Malgré l'existence quelque peu turbulente qu'il a menée et contrairement à ce qui arrive à de nombreux intellectuels – ce qui ne s'applique pas nécessairement aux écrivains et aux artistes – Klein a développé une vie intellectuelle active et ininterrompue. Le genre qu'il choisit est l'essai, qui propose le traitement d'un sujet ponctué verticalement. Tel est le trait des textes réunis ici. Et l'ensemble de ces textes ressemble à une mosaïque. Peut-être est-ce une image pertinente pour qualifier l'ensemble d'articles et d'essais que nous avons ici. Car, de l'assemblage de « morceaux » ou de « fragments », dûment ordonnés, on débouche sur un ensemble cohérent.

La destination originelle de ces textes n'était pas de constituer un livre, mais, une fois ainsi compilés, ils préservent l'hétérogénéité des thèmes et des auteurs traités et gardent la cohésion du point de vue méthodologique et de l'horizon théorique qu'il cherche à clarifier : les allers-retours reviennent de la forme à l'intelligibilité. Le traitement par Klein des fondements de l'esthétique de la Renaissance est un exemple paradigmatique, puisqu'il reconnaît, dans le principe pythagoricien – via le néoplatonisme – d'harmonie entre la raison et la nature, la possibilité d'un accord entre le sensible et l'idée. L'idée comme image. La forme devient intelligible. L'intelligible habite le sensible.

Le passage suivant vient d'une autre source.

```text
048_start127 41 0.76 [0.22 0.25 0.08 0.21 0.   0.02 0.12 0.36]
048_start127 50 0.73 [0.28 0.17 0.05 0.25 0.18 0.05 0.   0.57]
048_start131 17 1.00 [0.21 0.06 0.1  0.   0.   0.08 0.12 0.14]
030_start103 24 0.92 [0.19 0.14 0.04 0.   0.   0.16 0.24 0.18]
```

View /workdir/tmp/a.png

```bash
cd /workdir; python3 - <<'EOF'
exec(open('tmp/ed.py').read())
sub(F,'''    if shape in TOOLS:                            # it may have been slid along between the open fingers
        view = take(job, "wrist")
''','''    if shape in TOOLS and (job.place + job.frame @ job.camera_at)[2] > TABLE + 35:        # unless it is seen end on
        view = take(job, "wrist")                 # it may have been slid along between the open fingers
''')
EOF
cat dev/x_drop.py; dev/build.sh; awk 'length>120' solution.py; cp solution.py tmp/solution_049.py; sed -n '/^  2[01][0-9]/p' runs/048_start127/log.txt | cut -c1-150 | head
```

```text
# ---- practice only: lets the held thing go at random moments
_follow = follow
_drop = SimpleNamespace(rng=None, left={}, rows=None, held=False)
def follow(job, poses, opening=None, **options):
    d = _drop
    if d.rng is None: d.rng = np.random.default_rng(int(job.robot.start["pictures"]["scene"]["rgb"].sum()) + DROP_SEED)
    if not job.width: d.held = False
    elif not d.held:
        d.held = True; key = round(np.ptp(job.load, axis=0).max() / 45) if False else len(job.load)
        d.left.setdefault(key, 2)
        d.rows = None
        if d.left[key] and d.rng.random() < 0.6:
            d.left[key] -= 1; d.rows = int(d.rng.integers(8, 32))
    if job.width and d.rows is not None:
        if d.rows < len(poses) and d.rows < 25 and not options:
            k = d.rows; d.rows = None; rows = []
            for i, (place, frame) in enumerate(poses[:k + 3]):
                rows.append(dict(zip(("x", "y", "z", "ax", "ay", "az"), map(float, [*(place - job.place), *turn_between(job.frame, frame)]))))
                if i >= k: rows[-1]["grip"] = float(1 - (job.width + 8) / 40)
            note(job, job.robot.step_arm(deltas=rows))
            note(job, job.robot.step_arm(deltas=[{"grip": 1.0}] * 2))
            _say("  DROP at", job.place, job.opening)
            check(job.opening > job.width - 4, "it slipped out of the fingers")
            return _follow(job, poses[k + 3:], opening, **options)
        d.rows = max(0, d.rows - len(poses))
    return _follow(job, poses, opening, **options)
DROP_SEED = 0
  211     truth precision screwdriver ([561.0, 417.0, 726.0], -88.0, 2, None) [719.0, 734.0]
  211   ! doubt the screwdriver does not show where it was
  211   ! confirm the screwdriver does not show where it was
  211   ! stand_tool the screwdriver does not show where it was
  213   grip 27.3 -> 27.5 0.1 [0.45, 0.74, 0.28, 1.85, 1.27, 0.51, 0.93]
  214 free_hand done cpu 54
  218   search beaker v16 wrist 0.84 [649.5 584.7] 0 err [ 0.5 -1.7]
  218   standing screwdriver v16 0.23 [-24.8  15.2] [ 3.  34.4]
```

*Victor Knoll (1936-2021) était professeur au Département de philosophie de l'USP. Auteur, entre autres livres de Patient Arlequin : une lecture de l'oeuvre poétique de Mario de Andrade (Hucitèque).

Initialement publié le Journal des critiques, No. 46, janvier 1999 [http://jornalderesenhas.com.br/resenha/um-mosaico-de-ideias/].

Référence


Robert Klein. La forme et l'intelligible : écrits sur la Renaissance et l'art moderne. Organisation : André Chastel. Traduction : Cely Arena. São Paulo : Edusp, 1998, 488 pages.